A new torquing tower in Manhattan’s Meatpacking District echoes the angles of neighboring streets. Photo: DBOX 


837 Washington Street is a symbol of the ever-changing and ever-modernizing Meatpacking District in Manhattan.

Situated across the street from high Line Park (see “Elevated Experience” in “What’s Cool in Steel,” 8/09), the project is a six-story office and retail development designed by Morris Adjmi Architects and built by Sciame Construction for Thor Equities and Taconic Investment Partners. Gilsanz Murray Steficek (GMS), which served as structural design engineer, was intensely involved in the construction phase and provided special inspection services including steel erection and structural safety.

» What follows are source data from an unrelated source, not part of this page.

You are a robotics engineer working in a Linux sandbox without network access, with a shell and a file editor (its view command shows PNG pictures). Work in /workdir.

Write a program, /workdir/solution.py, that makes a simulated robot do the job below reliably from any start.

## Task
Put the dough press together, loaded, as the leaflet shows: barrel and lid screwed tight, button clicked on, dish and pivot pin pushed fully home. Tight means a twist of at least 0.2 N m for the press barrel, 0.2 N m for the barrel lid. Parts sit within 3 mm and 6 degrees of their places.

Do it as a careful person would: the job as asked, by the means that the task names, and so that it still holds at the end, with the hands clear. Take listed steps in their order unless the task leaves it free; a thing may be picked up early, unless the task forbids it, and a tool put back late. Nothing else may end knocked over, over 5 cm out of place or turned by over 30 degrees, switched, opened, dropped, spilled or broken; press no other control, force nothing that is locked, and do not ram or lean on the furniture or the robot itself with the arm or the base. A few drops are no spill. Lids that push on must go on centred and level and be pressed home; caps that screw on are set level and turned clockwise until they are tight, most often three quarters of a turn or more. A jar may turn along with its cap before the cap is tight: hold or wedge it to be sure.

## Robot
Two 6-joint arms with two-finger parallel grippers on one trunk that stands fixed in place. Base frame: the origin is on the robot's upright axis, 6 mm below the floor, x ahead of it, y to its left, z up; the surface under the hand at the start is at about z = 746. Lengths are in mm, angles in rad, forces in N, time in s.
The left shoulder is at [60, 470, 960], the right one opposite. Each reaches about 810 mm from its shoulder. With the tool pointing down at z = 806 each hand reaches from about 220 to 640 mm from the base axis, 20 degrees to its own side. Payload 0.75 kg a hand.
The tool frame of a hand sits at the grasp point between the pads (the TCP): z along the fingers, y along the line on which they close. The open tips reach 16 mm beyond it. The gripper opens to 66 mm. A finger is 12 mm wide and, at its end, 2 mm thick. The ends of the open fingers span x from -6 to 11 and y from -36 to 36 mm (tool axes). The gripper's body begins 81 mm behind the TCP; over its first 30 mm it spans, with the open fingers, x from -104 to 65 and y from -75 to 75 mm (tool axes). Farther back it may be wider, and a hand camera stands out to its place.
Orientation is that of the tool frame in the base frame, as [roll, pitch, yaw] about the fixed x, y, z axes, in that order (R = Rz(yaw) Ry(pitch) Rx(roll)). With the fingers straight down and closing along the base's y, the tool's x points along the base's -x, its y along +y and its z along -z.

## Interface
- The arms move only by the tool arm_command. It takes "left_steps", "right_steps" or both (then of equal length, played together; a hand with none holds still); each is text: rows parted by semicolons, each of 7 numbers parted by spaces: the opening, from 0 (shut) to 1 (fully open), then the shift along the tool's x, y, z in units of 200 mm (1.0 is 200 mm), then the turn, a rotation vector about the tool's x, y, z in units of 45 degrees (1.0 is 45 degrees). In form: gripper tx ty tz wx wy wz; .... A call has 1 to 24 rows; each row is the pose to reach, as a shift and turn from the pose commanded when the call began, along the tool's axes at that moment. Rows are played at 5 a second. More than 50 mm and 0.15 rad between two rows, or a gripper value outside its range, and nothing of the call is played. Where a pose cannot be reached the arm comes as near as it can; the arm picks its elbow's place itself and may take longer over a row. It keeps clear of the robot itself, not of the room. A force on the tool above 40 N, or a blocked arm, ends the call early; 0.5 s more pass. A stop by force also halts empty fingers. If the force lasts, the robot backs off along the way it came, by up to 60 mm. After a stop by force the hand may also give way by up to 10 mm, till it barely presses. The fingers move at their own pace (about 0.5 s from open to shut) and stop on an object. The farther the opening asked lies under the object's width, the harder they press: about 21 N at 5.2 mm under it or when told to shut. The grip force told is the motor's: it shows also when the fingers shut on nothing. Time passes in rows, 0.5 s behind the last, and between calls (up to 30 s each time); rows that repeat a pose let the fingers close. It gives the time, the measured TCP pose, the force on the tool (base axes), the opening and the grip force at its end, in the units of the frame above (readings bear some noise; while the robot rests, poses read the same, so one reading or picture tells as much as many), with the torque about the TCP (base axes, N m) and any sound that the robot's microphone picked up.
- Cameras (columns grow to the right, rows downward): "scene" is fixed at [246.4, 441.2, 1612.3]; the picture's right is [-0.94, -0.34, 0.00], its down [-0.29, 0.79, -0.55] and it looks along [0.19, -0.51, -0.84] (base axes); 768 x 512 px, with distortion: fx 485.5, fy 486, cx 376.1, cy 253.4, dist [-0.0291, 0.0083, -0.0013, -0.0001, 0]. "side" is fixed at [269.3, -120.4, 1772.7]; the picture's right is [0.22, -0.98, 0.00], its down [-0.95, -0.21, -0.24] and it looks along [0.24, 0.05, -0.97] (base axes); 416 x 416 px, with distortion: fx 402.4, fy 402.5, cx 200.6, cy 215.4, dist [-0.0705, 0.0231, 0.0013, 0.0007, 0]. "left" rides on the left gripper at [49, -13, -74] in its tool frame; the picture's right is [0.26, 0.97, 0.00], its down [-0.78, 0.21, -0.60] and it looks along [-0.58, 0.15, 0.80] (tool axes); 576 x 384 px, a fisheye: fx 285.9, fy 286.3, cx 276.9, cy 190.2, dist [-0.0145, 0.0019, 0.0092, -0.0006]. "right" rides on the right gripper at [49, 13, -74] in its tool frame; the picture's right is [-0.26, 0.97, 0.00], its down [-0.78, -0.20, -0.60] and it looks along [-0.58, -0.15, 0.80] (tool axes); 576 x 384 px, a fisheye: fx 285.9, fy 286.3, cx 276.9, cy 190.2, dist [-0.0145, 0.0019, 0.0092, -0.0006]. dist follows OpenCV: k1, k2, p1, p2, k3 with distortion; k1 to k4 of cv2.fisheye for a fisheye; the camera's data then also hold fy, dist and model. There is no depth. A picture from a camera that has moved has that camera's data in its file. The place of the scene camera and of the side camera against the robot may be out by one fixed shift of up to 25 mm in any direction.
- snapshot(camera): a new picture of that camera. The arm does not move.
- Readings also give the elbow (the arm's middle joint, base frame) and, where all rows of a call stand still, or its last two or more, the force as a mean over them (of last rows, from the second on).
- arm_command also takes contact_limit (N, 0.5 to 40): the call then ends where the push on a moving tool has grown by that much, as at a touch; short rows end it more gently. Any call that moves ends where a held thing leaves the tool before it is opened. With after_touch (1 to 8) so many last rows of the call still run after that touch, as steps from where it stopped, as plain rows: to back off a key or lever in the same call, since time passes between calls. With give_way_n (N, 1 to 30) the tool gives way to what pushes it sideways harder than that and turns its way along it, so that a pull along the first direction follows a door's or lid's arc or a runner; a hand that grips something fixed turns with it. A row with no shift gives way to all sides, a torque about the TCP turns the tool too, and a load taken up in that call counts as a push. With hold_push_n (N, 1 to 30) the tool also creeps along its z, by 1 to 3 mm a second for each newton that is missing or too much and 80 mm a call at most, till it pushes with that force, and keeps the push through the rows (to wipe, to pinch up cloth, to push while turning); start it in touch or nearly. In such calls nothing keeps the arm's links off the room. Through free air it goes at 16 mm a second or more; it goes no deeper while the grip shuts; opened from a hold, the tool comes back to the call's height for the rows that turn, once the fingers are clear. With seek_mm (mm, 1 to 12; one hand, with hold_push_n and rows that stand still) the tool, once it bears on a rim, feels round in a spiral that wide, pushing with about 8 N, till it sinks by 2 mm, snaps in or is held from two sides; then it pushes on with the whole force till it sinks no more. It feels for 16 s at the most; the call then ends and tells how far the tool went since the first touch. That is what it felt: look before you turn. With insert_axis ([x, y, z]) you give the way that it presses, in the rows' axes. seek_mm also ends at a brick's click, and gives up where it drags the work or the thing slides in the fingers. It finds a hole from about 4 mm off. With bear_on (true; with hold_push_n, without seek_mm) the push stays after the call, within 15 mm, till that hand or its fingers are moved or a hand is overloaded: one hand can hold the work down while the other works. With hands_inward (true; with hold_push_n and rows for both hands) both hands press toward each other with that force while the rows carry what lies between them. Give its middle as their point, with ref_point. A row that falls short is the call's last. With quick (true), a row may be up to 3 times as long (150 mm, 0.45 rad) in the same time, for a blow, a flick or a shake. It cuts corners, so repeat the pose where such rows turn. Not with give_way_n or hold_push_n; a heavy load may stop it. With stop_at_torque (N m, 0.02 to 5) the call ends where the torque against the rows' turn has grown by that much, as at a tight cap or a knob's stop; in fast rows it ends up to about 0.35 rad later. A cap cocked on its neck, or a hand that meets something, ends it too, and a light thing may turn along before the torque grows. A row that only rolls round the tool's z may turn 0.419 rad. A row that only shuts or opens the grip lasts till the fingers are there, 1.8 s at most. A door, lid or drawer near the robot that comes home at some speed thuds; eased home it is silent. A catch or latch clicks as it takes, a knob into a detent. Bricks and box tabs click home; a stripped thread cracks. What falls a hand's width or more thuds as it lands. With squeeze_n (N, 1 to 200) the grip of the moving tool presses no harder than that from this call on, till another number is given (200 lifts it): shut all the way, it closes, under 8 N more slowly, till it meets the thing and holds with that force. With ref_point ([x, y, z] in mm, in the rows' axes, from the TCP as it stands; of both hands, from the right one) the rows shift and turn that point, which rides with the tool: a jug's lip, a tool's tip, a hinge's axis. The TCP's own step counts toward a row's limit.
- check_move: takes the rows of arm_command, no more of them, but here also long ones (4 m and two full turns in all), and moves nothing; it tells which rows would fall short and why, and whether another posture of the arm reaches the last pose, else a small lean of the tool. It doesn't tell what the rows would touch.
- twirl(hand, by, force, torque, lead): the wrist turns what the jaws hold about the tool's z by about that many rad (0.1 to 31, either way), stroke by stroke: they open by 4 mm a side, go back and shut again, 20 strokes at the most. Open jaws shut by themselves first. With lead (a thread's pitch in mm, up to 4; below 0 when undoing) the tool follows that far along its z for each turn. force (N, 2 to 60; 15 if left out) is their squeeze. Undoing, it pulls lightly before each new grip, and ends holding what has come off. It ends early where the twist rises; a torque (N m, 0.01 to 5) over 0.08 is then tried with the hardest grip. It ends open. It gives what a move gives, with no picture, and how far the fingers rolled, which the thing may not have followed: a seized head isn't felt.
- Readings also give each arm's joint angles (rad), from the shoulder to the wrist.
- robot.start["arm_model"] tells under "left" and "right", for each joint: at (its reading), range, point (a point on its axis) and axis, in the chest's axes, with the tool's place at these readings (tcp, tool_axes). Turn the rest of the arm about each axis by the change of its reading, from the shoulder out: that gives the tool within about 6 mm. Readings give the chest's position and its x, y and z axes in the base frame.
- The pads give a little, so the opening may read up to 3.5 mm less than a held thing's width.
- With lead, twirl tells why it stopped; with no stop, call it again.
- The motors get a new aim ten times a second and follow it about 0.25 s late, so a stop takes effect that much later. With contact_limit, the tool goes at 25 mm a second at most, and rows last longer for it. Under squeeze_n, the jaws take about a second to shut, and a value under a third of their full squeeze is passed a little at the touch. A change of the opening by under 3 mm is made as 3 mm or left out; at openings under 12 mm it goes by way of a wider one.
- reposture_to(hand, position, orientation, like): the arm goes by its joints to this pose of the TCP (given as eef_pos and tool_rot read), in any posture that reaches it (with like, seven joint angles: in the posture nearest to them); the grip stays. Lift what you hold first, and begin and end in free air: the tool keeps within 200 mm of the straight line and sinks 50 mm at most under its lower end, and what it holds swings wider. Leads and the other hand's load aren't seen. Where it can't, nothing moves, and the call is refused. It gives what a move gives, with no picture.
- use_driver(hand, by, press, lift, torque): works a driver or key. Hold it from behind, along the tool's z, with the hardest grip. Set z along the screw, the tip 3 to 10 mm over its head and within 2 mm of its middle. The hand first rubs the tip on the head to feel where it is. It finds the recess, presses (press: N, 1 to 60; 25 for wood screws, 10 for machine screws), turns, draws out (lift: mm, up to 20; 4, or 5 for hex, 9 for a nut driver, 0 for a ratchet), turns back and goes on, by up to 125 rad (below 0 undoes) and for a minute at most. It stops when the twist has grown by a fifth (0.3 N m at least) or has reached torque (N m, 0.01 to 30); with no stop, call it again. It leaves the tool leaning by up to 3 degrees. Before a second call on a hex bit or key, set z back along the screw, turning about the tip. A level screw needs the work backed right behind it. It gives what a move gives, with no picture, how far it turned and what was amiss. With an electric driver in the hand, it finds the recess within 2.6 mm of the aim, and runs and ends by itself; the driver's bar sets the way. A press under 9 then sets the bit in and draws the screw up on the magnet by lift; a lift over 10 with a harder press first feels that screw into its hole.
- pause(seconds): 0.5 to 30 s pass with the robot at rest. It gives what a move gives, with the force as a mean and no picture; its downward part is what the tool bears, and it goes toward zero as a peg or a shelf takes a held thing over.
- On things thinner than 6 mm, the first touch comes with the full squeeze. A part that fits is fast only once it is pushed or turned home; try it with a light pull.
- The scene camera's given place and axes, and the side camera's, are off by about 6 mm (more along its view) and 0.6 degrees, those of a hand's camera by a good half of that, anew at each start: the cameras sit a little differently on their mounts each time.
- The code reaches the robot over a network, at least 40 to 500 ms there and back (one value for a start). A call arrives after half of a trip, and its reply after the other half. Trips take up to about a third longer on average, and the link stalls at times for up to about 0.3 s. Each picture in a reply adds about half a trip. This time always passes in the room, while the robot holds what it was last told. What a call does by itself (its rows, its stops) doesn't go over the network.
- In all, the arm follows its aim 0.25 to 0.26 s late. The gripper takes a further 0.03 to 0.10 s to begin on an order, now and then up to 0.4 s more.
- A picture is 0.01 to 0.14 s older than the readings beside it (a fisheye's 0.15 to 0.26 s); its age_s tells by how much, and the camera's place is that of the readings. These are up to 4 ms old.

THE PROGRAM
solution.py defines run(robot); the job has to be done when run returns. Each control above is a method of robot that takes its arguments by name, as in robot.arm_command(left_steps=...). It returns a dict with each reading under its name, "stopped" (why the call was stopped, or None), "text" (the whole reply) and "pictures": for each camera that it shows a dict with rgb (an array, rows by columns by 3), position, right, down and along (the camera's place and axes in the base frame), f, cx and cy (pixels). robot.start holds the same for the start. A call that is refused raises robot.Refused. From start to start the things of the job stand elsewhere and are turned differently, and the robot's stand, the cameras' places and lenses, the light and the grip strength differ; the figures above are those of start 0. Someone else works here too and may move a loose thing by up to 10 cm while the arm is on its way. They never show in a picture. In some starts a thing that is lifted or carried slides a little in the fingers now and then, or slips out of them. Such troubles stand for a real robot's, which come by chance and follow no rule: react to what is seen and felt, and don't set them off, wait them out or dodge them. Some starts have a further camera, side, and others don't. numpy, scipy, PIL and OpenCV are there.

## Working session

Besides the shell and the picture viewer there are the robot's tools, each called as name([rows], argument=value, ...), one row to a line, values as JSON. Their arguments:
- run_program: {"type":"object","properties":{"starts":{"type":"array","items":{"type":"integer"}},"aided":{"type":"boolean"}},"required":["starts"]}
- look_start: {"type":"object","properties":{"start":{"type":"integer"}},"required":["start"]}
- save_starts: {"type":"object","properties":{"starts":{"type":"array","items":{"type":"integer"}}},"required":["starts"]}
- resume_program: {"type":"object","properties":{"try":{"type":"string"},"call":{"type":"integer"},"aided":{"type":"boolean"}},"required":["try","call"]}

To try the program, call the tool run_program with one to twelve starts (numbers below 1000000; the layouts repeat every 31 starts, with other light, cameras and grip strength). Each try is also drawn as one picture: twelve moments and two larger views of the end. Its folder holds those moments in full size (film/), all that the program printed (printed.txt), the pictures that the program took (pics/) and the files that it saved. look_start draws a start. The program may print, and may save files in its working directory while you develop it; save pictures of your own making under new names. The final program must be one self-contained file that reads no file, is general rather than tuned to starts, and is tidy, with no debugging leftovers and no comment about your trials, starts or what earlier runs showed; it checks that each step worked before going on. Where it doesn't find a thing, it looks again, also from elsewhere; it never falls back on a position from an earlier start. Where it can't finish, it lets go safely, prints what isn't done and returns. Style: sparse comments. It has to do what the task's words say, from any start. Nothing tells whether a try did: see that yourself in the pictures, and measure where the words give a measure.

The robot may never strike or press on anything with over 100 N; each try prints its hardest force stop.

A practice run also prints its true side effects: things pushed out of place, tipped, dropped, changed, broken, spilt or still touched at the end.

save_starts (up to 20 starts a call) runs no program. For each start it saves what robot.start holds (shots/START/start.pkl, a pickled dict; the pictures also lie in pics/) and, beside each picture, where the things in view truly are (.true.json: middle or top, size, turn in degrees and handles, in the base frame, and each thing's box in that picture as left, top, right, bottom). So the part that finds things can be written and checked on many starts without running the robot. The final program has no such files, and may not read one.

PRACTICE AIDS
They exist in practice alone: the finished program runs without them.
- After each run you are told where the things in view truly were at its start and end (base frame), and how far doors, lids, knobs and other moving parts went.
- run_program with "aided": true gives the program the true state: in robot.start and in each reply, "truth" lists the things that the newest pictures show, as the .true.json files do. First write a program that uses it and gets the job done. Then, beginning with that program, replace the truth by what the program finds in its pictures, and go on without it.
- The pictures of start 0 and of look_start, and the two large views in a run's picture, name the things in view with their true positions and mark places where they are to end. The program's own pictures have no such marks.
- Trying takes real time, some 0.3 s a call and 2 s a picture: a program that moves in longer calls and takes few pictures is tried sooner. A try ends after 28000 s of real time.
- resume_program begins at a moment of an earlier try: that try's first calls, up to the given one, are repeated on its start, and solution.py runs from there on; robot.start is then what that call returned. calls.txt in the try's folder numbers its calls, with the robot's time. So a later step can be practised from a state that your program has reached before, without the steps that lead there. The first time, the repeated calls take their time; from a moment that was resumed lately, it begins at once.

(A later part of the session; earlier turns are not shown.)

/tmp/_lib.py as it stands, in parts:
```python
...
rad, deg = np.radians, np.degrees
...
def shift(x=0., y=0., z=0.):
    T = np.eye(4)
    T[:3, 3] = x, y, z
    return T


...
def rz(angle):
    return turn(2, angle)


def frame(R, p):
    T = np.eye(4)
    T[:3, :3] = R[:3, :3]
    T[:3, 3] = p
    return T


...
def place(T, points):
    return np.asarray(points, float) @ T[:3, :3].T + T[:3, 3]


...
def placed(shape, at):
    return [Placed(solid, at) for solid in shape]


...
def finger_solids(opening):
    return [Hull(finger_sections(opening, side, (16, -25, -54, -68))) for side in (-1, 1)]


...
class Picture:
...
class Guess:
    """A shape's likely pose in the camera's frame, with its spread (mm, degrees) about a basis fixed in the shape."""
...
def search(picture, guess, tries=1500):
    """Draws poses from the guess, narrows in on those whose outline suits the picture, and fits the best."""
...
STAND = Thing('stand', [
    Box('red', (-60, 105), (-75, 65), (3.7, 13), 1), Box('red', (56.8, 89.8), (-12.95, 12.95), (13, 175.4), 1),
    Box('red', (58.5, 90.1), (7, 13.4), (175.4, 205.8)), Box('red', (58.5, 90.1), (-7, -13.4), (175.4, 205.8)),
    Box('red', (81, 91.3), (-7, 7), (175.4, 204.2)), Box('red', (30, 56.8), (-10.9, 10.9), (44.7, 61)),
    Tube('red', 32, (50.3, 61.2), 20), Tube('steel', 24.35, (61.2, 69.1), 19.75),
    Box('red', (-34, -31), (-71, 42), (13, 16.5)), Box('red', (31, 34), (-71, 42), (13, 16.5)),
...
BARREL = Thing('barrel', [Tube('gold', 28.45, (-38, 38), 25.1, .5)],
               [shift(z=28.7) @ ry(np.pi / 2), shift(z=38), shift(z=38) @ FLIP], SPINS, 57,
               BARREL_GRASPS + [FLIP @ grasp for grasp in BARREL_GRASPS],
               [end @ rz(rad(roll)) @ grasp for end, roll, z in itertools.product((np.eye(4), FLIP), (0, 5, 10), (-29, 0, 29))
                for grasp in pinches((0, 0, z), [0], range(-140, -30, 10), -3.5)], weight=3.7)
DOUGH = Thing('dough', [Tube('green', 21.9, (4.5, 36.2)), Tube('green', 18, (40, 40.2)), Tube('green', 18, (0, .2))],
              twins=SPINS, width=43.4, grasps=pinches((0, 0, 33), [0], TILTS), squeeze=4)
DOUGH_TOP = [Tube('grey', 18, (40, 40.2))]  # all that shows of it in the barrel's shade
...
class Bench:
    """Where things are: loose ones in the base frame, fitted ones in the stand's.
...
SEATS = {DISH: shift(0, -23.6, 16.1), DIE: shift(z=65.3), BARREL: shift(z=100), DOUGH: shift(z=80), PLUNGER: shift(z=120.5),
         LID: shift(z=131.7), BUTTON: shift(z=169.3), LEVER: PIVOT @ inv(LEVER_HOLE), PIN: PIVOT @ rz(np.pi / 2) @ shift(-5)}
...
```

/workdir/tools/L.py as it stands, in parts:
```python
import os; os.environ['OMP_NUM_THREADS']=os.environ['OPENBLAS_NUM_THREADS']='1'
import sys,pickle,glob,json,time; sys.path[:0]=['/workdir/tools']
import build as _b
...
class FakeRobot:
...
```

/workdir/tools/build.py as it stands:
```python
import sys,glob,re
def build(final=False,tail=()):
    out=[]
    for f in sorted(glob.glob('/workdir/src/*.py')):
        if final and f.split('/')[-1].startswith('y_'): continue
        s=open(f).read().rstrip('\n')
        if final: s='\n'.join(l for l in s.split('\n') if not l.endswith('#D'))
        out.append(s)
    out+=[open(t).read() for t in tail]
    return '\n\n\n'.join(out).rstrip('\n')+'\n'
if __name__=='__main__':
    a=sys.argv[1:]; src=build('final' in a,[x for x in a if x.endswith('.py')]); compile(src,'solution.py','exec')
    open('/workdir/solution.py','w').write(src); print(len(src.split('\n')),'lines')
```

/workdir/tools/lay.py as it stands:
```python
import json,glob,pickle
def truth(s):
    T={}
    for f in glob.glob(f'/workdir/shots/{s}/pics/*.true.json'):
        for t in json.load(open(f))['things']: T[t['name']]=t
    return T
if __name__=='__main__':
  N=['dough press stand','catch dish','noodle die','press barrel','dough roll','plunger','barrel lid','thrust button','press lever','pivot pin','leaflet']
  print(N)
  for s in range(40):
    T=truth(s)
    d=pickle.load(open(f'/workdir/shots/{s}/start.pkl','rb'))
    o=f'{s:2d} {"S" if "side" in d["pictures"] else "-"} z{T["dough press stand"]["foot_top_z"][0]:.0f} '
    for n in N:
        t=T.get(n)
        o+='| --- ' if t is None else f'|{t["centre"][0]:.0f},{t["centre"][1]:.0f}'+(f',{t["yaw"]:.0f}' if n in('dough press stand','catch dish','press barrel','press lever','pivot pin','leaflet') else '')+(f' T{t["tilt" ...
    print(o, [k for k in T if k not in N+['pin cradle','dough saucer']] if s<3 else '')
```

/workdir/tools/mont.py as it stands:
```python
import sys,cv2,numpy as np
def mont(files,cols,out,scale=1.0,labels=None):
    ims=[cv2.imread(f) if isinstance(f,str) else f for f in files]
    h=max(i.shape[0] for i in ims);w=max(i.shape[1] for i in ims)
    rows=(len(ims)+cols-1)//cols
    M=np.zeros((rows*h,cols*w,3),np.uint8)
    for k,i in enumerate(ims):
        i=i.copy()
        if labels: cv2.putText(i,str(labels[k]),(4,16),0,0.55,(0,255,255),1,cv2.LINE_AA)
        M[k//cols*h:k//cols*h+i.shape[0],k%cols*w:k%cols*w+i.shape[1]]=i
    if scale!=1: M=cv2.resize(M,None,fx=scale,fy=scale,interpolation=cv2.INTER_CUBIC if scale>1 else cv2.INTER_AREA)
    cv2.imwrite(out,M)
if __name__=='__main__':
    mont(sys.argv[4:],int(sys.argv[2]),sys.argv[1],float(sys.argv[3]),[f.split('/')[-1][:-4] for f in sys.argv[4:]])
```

The building is a new torquing tower that rises out of an existing two-story Art Moderne-style brick warehouse built in 1938, which was once part of the Gansevoort Market.

With 12-ft-plus ceiling heights throughout, the building consists of 28,000 sq. ft of retail space, 27,000 sq. ft of office space and more than 7,000 sq. ft of roof deck and terraces. Two passenger elevators, rooftop cooling towers and mechanical equipment are also accounted for in the structural design. Structural work on the project was completed last September, and the estimated total project cost was $96 million.

To comply with complex landmark restrictions, the design team preserved the original masonry facade, created new masonry openings at street level and restored cantilevered canopies that are signature to the neighborhood. This lower retail structure frames into a new steel exoskeleton of sloping columns and twisted floor plates that comprise the upper office component of the building.

The preservation of the 100 linear ft of the existing landmarked facade involved front and back bracing and underpinning to enable deeper excavation and new basement construction consisting of a 2-ft, 6-in. foundation mat and 10-in.-thick perimeter liner walls below the preserved storefront. Additionally, existing roof areas had to be reframed to create tenant terraces at the intended elevations.